El cine (aunque también la música, la pintura, la literatura), especialmente, nos muestra cómo el hombre, en cualquier país en que hubiese nacido, sentirá de la misma manera el dolor físico o espiritual, el amor, la ingratitud, la amistad o la soledad.
Y hago esta pequeña reflexión, porque hoy quiero referirme a un excepcional director cinematográfico sueco: Ingmar Bergman.
Suecia, que posee unos 10 millones de habitantes aproximadamente, ocupa la mayor parte de la Península Escandinava, que completan Dinamarca, Noruega y Finlandia.

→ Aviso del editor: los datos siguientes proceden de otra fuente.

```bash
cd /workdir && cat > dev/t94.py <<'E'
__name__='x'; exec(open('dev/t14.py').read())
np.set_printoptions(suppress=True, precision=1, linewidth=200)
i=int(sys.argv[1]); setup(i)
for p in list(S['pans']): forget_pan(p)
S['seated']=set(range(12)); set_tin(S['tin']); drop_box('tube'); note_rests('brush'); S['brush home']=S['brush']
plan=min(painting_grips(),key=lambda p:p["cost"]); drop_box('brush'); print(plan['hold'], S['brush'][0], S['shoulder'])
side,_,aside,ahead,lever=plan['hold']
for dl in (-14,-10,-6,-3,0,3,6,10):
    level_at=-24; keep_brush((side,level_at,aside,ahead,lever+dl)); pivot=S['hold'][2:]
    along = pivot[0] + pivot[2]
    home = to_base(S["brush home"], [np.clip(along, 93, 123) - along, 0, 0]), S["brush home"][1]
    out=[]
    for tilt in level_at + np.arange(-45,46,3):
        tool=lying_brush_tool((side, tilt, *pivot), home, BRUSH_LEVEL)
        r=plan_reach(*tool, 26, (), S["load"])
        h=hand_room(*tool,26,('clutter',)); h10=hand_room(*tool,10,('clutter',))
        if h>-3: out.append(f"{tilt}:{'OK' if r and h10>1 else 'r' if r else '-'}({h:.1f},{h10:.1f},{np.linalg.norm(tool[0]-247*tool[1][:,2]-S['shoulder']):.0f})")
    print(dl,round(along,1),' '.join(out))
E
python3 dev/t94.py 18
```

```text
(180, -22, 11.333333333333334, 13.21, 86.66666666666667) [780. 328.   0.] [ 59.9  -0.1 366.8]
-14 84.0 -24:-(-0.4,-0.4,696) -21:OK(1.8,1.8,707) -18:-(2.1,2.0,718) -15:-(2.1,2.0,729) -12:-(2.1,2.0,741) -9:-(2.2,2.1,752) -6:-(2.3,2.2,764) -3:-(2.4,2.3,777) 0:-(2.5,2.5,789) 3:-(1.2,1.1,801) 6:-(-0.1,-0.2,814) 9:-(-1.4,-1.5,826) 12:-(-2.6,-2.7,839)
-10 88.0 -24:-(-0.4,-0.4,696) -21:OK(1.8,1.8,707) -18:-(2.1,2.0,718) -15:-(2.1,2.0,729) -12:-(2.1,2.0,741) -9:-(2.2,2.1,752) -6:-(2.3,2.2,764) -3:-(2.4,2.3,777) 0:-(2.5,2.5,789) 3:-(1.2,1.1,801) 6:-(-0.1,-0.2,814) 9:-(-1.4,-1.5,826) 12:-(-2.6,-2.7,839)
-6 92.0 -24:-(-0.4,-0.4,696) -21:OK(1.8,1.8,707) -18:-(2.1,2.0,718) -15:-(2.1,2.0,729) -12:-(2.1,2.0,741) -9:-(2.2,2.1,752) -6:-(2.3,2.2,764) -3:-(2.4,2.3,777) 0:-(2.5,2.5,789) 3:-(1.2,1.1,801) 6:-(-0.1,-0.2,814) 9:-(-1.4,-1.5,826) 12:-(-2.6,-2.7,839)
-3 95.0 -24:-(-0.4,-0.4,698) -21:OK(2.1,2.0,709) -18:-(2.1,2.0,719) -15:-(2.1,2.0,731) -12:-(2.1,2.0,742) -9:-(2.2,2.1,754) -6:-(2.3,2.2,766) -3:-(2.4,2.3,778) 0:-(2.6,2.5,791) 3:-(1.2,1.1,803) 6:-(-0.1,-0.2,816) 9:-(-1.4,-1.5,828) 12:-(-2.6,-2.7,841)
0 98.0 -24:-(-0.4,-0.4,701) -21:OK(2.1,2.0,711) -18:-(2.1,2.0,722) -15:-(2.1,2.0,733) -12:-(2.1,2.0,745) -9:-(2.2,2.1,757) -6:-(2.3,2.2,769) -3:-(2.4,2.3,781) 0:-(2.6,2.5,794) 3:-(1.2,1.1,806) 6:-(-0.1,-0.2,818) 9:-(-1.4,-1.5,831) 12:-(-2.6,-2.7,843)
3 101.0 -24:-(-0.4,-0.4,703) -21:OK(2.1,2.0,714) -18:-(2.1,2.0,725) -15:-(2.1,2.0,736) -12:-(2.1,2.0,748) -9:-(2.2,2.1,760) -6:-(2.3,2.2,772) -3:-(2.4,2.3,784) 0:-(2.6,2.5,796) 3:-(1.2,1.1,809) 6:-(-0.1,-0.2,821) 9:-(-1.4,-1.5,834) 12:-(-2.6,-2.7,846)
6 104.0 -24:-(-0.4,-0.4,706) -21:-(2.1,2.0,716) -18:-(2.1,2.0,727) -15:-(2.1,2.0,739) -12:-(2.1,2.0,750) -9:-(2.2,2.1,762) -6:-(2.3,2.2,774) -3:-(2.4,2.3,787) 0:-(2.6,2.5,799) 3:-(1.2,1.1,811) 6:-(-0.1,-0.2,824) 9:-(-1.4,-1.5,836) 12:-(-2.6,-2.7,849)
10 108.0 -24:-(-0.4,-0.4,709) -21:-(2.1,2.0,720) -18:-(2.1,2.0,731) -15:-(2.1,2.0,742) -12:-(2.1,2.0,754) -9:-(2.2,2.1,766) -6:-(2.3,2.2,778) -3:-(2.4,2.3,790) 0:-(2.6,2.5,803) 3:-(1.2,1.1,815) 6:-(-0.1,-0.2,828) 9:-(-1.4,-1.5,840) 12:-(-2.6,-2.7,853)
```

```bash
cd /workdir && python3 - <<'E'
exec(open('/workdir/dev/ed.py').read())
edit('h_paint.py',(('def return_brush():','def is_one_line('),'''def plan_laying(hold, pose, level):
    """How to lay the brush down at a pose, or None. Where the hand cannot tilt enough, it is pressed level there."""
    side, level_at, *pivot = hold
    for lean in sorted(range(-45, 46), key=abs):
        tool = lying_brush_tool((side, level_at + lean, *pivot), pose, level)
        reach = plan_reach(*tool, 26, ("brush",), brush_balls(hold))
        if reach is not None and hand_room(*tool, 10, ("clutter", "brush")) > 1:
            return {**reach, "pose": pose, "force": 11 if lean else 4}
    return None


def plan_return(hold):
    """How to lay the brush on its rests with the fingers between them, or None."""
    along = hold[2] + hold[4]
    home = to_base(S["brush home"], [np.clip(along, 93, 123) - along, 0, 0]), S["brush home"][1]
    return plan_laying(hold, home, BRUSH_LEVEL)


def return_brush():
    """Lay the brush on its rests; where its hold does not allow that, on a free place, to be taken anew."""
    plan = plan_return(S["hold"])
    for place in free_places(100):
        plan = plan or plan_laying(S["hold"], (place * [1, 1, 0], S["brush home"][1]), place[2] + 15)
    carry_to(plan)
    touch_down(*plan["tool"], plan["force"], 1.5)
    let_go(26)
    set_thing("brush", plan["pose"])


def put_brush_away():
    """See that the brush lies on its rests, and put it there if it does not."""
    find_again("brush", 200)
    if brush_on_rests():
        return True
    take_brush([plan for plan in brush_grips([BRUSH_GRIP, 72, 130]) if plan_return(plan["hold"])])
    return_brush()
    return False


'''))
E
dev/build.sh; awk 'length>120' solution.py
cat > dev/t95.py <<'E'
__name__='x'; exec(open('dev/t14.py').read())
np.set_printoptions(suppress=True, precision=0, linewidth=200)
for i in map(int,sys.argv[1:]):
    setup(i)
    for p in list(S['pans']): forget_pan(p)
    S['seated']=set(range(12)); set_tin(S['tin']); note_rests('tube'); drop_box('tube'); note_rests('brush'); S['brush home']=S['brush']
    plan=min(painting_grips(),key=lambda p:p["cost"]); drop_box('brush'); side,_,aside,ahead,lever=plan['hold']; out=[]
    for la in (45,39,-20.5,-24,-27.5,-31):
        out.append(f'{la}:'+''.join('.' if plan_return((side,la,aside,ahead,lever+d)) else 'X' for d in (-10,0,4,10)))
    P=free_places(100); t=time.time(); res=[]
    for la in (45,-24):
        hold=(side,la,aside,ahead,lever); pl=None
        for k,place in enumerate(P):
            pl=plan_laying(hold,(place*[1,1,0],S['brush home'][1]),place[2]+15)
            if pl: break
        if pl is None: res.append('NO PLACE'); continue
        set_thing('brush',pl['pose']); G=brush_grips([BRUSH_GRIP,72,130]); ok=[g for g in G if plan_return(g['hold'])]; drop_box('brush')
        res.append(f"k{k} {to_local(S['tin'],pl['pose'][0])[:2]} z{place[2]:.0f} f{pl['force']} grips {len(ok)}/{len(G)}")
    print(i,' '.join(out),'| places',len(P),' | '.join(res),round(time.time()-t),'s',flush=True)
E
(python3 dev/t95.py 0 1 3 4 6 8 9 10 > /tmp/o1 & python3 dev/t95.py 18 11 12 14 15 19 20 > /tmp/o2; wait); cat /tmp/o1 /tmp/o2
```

Es una monarquía constitucional, con un primer ministro al frente de un Consejo de Ministros. No tiene analfabetos. Creo que es un caso único en el mundo en ese aspecto. Desde el punto de vista religioso, son en su mayoría protestantes.
Pero prometí referirme al realizador sueco Ingmar Bergman. Dirigió numerosas películas y, pese a las diferencias que tenemos con su patria, en sus filmes afloran sentimientos idénticos a los que nos caracterizan como argentinos.
Nació un 14 de julio de 1918 y pasó su infancia en una pequeña ciudad provinciana donde su padre era pastor. Ya adolescente, se trasladó con su familia a Estocolmo, donde ingresó a la Universidad.
Allí comenzó a montar obras de teatro y a interesarse por la cultura universal. Al estallar la Segunda Guerra Mundial, Suecia permaneció neutral, pero no pudo quedar al margen de las atrocidades cometidas. Porque en las guerras la crueldad es casi un deber y es sabido que de ellas nadie regresa como partió.
Por eso Ingmar Bergman, sólo justificaba la guerra... a la guerra.
Y él, como muchos intelectuales de su país, se valió del arte para expresar todo el horror de la época.
Aunque su existencia transcurrió en una nación como Suecia, considerada una democracia ejemplar, se rebelaba contra la hipocresía y al conformismo de la sociedad en que vivía. Ya desde sus primeras películas muchos críticos lo acusaban de presentar la vida como una pesadilla, aunque Bergman sólo expresaba una dolorosa parte de la realidad.
Casi no hay temas que afecten a los seres humanos, que no hayan sido tratados magistralmente en sus filmes. Los problemas sociales, la experiencia religiosa, los conflictos de pareja, la vejez y la muerte son solo una parte de sus preocupaciones.
Con igual talento realizó dramas y comedias y nadie puede comparársele en la dirección de actores. Era Licenciado en Letras y en Historia del Arte y supo trasmitir como nadie el dolor de los seres humanos.
Realizó más de 50 películas, las que fueron vistas casi todas en nuestro país. Entre ellas, Juventud, divino tesoro, La fuente de la doncella (con la que ganó su primer Oscar), El silencio (cuestionada por la censura oficial), Escenas de la vida conyugal y Fanny y Alexander (por la que obtuvo otro Oscar). La última, de 2000, fue Sarabanda.
Hay una anécdota final que lo define. Un día invernal estaba a las 4 de la mañana por filmar unas tomas de la película Gritos y susurros. Esa escena necesitaba hacerla al aire libre y antes que amaneciera. Cientos de extras estaban preparados junto a todo el elenco. En ese momento, uno de los maquilladores sufrió un desmayo y tardó en recobrar el conocimiento. A los pocos minutos una ambulancia llegó al lugar de la filmación. Bergman nunca había hablado con él, pero igualmente decidió ir con la ambulancia a acompañarlo.
Horas después, el hombre ya estaba repuesto. Pero entonces había amanecido, por lo cual ese día ya no se pudo filmar, con el enorme perjuicio material que significó. A un periodista que supo de la actitud de Bergman con el maquillador y lo interrogó al respecto, el director le respondió: “La vida de un hombre es más importante que la mejor película”.
En esa respuesta estuvo implícita la noble condición humana de Ingmar Bergman.